No vídeo de resposta, porém, as funcionárias sustentam que a participação foi conversada e aceita por elas. “Nós não fomos obrigadas a fazer nada que a gente não queira. Então foi tudo conversado certinho, a gente aceitou fazer tudo do nosso… e nós estamos amando fazer isso, participar. Por favor, não atrapalha não. Não atrapalha nós, hein, por favor”, disseram outras participantes.

A funcionária principal ainda defendeu os prêmios oferecidos no programa. “A gente tá concorrendo prêmios maravilhosos, dinheiro, moto, a gente tá tudo feliz, tudo ansioso pra saber quem vai ganhar, e aqui não uma pessoa só vai ganhar, todo mundo vai sair ganhando”, afirmou.

Ela também acusou internautas de difamarem Viih Tube e Eliezer. “Vocês, em vez de ajudar a torcer, ajudar a gente, a classe, né, pobre, vocês estão querendo excluir o nosso reality, gente? Comentando, difamando nossos patrões maravilhosos que eles são, entendeu?”

O discurso subiu de tom quando a funcionária passou a cobrar atitudes concretas de quem critica o programa. “Você que tá criticando, você dá um panetone pro teu funcionário no Natal? Duvido que tu não dá! Duvido! Tu dá uma cesta básica pra uma pessoa que tá precisando? Vai procurar o que fazer”, disse.

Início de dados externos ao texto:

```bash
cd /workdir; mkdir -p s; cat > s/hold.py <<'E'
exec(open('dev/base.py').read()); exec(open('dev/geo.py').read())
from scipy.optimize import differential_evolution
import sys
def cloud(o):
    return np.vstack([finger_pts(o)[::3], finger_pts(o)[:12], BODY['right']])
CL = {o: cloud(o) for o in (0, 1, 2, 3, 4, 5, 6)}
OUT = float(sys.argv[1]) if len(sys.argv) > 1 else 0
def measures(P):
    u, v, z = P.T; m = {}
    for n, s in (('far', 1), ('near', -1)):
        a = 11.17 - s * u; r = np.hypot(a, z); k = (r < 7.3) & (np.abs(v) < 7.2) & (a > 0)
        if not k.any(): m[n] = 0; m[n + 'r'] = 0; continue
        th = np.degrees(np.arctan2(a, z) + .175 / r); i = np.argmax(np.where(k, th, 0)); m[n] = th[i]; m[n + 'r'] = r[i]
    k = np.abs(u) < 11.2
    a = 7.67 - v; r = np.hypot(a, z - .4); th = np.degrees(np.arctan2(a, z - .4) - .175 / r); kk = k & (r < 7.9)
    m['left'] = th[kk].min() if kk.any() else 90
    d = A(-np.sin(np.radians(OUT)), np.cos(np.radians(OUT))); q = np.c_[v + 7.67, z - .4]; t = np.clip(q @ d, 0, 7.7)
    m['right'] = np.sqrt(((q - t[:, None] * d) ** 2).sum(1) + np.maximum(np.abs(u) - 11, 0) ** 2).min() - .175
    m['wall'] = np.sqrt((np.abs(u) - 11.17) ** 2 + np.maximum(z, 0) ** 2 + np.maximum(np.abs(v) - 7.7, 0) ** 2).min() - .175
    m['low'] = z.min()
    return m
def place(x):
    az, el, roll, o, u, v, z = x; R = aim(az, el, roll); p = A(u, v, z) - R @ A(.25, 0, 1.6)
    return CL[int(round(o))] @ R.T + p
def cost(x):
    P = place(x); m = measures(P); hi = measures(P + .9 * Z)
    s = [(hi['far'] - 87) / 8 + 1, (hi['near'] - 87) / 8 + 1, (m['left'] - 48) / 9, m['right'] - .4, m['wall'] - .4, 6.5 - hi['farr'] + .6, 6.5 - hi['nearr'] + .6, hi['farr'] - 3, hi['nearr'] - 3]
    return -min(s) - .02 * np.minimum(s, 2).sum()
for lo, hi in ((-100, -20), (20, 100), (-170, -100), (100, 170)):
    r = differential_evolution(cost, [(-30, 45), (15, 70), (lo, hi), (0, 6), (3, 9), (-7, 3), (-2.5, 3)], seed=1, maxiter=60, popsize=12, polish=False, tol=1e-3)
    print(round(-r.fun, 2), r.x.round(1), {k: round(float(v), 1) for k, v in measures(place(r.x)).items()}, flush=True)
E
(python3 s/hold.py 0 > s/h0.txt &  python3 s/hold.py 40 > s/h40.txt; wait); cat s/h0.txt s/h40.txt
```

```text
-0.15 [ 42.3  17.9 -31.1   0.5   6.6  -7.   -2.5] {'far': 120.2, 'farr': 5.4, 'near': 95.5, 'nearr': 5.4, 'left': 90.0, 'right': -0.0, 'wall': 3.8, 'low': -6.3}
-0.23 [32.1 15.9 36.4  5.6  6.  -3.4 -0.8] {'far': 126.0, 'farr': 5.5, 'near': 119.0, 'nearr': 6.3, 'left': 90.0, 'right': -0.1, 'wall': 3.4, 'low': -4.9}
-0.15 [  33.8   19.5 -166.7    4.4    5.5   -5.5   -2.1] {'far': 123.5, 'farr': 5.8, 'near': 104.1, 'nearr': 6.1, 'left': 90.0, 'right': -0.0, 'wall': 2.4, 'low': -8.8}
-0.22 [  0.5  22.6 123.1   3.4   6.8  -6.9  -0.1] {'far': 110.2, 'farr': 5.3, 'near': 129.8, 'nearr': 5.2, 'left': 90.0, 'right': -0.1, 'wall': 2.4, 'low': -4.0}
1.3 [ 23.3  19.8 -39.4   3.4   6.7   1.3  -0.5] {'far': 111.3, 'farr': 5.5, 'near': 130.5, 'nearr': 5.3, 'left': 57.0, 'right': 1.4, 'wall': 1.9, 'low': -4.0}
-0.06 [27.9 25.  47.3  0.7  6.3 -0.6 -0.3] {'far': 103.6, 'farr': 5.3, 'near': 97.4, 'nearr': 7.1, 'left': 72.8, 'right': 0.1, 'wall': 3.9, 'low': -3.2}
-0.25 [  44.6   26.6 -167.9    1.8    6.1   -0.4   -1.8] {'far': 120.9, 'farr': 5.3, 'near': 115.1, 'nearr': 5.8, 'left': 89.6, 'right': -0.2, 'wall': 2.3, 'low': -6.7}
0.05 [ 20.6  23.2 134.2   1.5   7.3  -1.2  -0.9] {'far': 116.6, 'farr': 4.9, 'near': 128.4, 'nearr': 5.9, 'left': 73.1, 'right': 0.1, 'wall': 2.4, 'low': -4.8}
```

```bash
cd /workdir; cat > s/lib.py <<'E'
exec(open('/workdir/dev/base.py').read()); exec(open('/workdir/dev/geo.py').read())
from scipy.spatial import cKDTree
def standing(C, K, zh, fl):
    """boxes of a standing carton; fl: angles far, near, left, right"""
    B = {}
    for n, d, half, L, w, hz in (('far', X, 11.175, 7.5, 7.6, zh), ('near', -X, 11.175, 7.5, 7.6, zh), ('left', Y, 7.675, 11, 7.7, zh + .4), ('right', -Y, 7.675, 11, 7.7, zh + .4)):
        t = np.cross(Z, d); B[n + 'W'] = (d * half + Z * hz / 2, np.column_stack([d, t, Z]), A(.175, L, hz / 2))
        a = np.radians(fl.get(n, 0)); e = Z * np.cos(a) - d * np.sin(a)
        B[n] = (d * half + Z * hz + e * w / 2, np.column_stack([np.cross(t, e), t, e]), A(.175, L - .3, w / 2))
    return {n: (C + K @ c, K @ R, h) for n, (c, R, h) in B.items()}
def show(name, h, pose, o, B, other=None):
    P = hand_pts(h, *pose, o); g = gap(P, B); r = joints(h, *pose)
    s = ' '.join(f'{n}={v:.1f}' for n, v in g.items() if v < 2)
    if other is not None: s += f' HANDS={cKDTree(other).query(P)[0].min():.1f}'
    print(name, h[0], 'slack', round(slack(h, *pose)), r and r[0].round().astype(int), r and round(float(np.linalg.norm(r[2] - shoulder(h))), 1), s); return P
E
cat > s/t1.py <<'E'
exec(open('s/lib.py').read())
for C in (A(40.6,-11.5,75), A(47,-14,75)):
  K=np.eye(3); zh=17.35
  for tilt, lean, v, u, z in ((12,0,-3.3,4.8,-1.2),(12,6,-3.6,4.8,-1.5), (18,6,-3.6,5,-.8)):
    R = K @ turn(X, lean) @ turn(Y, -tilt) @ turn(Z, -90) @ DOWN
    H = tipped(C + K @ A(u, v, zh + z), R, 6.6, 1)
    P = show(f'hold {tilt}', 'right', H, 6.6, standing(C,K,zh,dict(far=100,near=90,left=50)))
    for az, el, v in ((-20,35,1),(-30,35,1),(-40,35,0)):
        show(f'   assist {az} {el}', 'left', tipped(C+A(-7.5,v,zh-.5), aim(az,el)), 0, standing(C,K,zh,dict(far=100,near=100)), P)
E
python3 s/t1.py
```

A fala mais direta veio no fim, quando ela rejeitou a ideia de que as funcionárias precisariam de defesa externa. “E outra, ninguém aqui precisa de advogado não, tá? Se nós quiser advogado a gente tem. Ninguém tá pedindo advogado aqui não. Vai procurar o que fazer. Eu, hein!”

Olha, esse caso virou um nó. De um lado, tem funcionárias dizendo com todas as letras que estão felizes, que aceitaram participar, que querem concorrer aos prêmios e que a internet não foi chamada para defendê-las. Do outro, continua existindo uma discussão maior sobre poder, exposição e trabalho quando quem organiza a brincadeira também assina o salário.

Polêmica começou após prova com moedas escondidas em vaso sanitário, lixeira e lago artificial
Polêmica começou após prova com moedas escondidas em vaso sanitário, lixeira e lago artificial

Aqui, mantenho a sobrancelha levantada, porque duas coisas podem ser verdade ao mesmo tempo. Elas podem estar satisfeitas, animadas e querendo jogar. E a prova ainda pode ser questionável quando coloca empregado para procurar moeda em privada e lixeira enquanto os patrões monetizam o conteúdo.

“As Patroas” conseguiu o que todo reality quer: barraco, torcida, defesa emocionada, acusação de cancelamento e frase forte para circular. A diferença é que, aqui, o paredão não está na sala. Está entre o público, os patrões e as próprias funcionárias, cada um disputando quem tem o direito de dizer se aquilo é oportunidade ou humilhação.